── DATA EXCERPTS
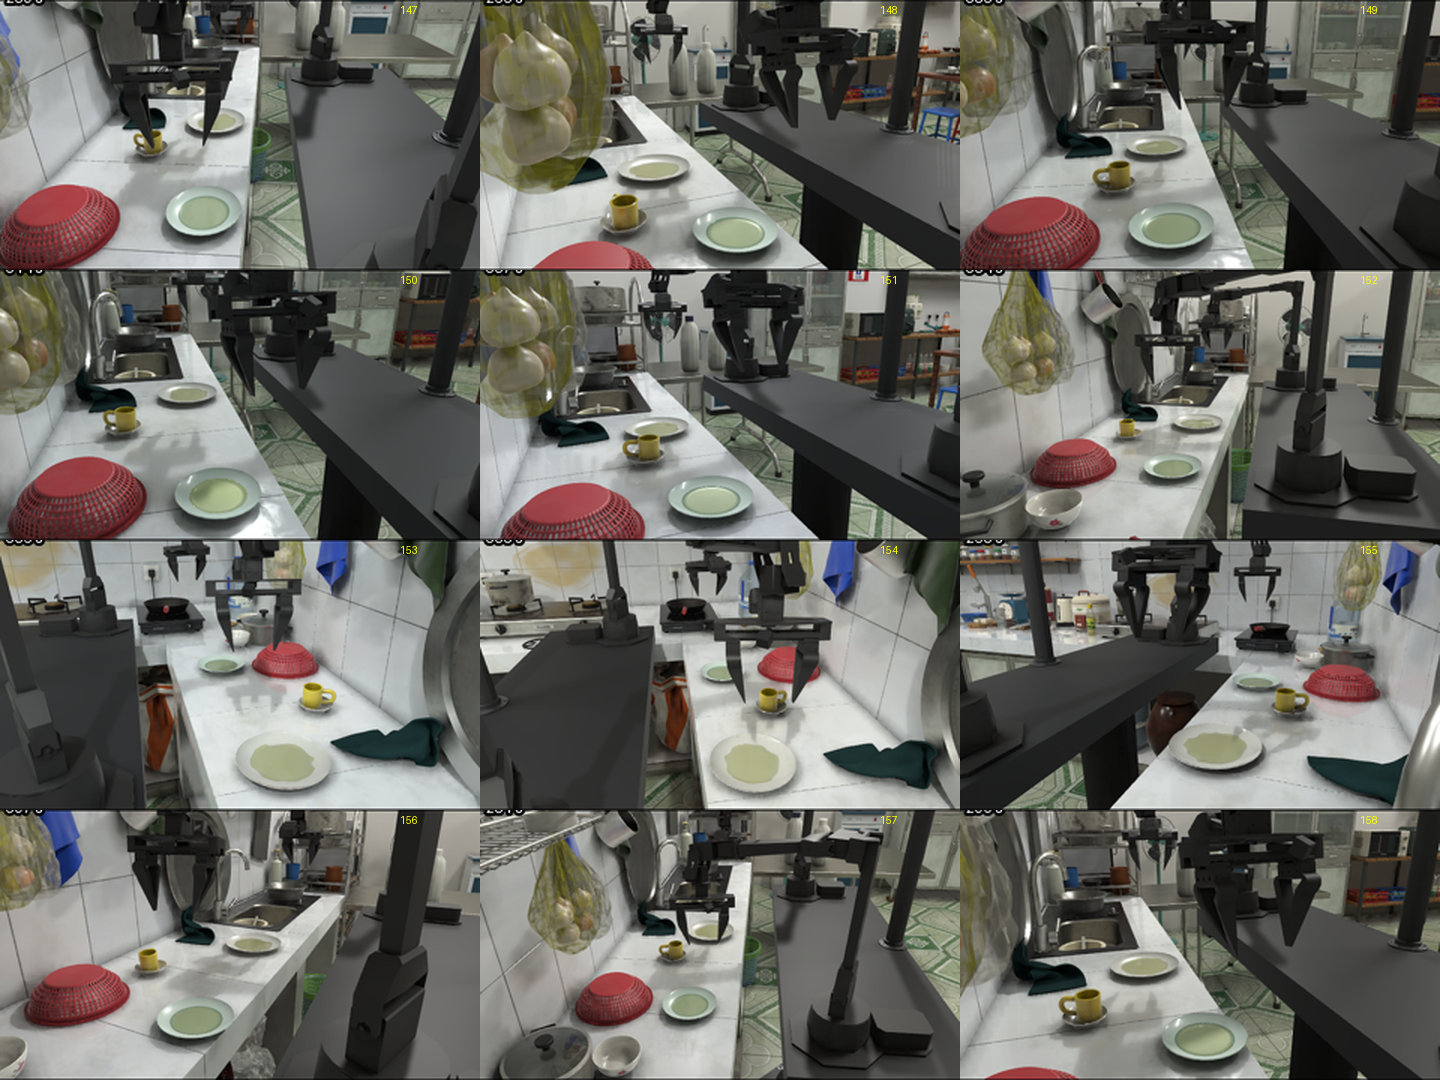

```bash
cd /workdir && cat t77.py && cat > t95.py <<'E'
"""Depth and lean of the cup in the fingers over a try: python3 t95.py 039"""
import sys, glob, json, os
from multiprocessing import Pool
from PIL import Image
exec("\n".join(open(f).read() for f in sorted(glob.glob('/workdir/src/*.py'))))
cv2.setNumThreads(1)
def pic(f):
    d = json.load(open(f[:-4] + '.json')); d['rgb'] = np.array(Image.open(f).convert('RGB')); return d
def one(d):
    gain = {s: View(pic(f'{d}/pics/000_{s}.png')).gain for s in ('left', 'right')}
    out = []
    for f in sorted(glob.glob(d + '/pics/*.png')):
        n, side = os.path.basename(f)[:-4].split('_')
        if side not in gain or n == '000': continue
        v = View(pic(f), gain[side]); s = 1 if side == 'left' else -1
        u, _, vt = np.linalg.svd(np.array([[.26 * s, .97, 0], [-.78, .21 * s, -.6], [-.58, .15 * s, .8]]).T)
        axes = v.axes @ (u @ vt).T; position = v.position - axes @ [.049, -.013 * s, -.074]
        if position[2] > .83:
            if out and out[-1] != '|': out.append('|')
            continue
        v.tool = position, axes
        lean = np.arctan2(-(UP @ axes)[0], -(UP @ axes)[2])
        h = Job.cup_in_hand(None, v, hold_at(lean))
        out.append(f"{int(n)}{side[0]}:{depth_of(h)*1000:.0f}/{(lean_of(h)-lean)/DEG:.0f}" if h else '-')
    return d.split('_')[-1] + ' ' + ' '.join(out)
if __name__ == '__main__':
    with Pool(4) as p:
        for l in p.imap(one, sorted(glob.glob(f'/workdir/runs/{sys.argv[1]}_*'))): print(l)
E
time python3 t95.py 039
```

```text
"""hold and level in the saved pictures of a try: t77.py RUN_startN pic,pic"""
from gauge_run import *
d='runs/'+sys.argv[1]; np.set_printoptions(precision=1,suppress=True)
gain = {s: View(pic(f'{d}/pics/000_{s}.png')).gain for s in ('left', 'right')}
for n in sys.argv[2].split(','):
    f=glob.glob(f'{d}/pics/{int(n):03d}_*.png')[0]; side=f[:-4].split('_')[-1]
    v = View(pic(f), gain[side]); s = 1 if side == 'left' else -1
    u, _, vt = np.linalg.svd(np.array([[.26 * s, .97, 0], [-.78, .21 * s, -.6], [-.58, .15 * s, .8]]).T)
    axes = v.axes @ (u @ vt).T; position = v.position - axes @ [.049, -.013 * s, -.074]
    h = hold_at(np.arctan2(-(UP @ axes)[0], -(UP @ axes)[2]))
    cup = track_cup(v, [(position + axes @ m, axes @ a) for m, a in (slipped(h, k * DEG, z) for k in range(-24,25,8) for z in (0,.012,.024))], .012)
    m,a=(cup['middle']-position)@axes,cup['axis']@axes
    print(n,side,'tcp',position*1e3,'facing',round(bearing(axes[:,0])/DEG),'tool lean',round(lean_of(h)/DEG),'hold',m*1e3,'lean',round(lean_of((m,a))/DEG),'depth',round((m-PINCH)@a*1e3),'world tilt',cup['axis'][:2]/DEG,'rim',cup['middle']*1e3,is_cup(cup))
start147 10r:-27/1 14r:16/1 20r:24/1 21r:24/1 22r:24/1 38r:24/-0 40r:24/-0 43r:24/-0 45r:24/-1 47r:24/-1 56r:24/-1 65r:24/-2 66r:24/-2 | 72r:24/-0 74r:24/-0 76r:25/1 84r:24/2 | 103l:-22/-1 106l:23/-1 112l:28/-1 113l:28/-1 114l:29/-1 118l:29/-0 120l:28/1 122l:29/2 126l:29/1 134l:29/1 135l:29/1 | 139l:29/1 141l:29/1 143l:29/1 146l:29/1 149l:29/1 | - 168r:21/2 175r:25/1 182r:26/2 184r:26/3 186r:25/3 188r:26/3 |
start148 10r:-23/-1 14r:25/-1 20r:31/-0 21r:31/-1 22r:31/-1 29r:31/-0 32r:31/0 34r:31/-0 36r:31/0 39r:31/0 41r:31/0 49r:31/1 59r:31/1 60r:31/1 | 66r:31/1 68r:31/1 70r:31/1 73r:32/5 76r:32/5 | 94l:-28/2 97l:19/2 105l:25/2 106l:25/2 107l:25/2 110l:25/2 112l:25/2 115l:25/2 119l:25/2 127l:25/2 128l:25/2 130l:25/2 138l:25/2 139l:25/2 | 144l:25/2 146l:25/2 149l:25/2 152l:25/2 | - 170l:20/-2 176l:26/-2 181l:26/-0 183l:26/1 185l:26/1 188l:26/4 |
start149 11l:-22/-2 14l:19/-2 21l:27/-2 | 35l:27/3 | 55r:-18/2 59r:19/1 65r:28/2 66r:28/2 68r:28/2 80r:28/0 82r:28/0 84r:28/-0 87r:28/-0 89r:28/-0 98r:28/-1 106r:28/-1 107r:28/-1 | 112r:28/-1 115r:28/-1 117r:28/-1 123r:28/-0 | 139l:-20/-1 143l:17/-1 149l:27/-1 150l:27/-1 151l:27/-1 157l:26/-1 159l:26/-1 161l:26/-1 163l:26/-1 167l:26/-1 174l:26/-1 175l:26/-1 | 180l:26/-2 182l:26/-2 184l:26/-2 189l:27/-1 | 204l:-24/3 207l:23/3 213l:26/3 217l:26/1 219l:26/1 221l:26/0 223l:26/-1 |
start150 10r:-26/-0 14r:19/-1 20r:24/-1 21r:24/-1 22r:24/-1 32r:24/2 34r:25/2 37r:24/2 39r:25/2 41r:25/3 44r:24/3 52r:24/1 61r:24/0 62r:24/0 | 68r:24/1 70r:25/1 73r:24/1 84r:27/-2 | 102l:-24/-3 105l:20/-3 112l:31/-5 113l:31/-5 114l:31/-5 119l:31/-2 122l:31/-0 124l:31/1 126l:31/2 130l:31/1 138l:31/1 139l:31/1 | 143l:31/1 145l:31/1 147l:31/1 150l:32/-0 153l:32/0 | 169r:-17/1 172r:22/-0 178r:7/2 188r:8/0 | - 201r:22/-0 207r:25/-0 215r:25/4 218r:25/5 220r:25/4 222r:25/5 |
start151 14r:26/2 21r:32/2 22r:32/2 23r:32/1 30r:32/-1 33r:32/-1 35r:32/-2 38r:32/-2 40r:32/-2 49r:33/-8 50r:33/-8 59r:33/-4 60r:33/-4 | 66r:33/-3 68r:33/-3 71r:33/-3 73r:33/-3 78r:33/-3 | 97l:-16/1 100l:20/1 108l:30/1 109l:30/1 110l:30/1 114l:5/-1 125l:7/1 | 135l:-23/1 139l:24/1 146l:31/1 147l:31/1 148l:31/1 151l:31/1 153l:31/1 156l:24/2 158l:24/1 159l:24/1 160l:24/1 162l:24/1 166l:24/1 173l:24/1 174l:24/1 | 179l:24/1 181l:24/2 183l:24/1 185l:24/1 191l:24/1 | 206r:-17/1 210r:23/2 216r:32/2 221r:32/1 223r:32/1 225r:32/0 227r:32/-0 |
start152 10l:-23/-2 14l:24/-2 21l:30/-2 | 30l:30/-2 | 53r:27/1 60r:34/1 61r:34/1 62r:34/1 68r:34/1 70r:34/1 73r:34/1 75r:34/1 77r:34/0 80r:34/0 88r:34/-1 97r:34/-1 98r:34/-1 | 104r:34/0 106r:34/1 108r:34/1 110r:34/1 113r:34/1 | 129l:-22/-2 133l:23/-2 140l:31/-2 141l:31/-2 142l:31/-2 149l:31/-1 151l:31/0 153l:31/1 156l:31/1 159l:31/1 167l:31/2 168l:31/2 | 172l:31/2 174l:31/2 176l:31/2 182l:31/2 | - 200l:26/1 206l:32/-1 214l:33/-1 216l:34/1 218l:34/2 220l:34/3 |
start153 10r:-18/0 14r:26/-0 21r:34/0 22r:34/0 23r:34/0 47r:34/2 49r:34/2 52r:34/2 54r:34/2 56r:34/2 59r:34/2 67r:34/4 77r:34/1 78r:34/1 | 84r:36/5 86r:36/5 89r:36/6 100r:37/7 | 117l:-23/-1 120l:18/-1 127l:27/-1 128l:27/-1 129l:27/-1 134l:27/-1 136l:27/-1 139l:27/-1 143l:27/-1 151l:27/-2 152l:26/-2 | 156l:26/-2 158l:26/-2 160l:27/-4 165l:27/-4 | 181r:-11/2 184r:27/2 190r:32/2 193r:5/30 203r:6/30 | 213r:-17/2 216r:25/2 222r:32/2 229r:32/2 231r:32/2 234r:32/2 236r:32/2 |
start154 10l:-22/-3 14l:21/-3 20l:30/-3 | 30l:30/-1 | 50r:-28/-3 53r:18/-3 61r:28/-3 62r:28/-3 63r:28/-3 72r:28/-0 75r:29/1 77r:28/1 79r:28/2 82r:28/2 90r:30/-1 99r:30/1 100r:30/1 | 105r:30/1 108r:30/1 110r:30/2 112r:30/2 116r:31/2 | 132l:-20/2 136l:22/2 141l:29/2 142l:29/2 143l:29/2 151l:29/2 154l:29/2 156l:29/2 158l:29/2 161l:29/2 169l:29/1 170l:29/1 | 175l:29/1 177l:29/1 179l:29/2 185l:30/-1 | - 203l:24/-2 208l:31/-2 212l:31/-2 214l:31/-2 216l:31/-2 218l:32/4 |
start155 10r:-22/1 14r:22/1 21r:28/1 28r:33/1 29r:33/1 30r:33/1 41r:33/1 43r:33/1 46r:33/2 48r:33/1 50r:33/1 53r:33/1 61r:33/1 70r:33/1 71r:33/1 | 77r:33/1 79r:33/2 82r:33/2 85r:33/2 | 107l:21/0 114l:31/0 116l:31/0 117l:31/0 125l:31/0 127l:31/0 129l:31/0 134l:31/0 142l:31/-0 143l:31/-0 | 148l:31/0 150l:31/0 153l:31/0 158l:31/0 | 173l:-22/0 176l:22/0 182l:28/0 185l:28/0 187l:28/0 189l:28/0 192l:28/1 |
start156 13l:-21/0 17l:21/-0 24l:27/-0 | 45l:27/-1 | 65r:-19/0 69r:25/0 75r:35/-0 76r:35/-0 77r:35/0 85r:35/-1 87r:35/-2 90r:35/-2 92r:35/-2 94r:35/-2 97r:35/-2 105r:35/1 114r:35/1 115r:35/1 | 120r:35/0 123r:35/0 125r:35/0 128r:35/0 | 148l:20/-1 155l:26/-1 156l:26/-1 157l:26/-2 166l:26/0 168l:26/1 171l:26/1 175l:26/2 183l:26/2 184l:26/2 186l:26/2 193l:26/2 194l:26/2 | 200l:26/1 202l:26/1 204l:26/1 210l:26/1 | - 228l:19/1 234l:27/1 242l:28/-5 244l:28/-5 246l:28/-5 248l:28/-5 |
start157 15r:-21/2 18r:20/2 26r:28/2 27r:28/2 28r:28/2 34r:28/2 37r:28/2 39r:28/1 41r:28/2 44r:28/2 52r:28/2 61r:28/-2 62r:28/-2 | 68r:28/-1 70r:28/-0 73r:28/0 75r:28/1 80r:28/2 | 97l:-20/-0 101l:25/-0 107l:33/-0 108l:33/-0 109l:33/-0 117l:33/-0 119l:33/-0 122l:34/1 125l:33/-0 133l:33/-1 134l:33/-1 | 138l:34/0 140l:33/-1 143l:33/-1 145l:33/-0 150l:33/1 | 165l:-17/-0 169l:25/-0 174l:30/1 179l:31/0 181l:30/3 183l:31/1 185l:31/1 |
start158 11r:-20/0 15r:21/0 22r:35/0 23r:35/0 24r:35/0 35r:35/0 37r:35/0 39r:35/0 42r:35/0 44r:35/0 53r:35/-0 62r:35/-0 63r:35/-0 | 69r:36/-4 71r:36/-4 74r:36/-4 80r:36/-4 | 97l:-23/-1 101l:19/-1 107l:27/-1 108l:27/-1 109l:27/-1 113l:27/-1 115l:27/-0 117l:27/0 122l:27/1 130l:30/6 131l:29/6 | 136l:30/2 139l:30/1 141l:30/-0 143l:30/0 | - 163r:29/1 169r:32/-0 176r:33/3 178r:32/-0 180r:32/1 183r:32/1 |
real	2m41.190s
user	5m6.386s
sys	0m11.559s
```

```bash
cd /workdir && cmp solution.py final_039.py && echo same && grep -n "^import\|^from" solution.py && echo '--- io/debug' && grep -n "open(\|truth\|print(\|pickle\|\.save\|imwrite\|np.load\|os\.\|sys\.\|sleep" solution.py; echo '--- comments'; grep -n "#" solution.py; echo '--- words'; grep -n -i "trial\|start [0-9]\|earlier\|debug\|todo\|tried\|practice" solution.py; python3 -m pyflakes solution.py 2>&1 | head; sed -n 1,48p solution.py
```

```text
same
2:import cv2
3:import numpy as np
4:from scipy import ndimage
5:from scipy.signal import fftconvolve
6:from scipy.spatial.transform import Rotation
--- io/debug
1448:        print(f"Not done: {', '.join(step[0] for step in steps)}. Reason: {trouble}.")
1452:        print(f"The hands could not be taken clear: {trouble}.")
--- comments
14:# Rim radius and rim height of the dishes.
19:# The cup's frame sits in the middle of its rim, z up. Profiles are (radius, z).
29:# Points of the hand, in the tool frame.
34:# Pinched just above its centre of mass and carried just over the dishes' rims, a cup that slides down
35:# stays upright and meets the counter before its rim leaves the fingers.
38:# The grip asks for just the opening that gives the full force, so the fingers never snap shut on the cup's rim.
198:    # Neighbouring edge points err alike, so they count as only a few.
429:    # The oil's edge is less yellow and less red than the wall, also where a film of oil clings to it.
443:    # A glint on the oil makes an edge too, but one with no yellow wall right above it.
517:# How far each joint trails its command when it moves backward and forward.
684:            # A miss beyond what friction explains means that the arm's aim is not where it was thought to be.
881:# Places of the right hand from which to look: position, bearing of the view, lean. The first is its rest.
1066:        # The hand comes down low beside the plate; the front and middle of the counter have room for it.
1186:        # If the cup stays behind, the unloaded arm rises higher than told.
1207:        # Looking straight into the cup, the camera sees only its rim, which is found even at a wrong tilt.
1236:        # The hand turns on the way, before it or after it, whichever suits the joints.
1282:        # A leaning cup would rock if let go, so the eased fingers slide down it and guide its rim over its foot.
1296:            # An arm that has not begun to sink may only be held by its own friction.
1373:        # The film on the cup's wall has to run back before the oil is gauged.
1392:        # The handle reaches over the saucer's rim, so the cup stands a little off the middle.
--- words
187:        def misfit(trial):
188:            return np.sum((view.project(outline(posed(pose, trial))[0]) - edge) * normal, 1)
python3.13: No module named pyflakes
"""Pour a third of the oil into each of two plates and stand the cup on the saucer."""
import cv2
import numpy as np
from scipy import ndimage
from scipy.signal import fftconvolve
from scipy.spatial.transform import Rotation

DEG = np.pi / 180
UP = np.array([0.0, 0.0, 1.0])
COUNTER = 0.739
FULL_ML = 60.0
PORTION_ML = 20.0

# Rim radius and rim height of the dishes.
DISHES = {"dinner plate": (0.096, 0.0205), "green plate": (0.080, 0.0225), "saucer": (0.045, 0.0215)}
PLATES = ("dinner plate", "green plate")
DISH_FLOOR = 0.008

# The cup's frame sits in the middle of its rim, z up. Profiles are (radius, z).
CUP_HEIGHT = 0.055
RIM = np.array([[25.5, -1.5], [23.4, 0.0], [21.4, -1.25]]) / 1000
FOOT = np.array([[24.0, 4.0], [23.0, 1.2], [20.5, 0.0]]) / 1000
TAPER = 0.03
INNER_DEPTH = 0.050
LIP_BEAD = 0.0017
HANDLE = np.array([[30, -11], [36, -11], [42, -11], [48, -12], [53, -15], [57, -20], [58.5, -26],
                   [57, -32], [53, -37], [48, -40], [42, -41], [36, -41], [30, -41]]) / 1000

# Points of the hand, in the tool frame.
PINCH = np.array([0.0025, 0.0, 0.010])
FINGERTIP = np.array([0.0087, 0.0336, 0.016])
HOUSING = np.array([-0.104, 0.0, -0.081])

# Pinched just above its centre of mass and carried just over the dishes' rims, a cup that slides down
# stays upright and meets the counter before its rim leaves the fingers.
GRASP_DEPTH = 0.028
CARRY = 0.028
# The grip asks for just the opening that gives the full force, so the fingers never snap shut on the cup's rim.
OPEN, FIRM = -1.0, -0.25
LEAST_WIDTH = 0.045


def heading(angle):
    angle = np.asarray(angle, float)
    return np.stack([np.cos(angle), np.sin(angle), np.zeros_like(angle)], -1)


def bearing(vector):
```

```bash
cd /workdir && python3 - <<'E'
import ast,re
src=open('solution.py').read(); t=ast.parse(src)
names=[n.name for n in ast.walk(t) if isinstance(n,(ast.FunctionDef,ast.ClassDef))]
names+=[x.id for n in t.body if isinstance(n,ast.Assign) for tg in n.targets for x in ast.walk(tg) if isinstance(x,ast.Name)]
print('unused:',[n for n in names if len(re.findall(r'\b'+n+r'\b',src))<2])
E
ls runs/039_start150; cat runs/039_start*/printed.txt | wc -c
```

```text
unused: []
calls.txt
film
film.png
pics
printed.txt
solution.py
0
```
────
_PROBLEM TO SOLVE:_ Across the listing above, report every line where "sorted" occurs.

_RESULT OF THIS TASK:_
exec("\n".join(open(f).read() for f in sorted(glob.glob('/workdir/src/*.py'))))
    for f in sorted(glob.glob(d + '/pics/*.png')):
        for l in p.imap(one, sorted(glob.glob(f'/workdir/runs/{sys.argv[1]}_*'))): print(l)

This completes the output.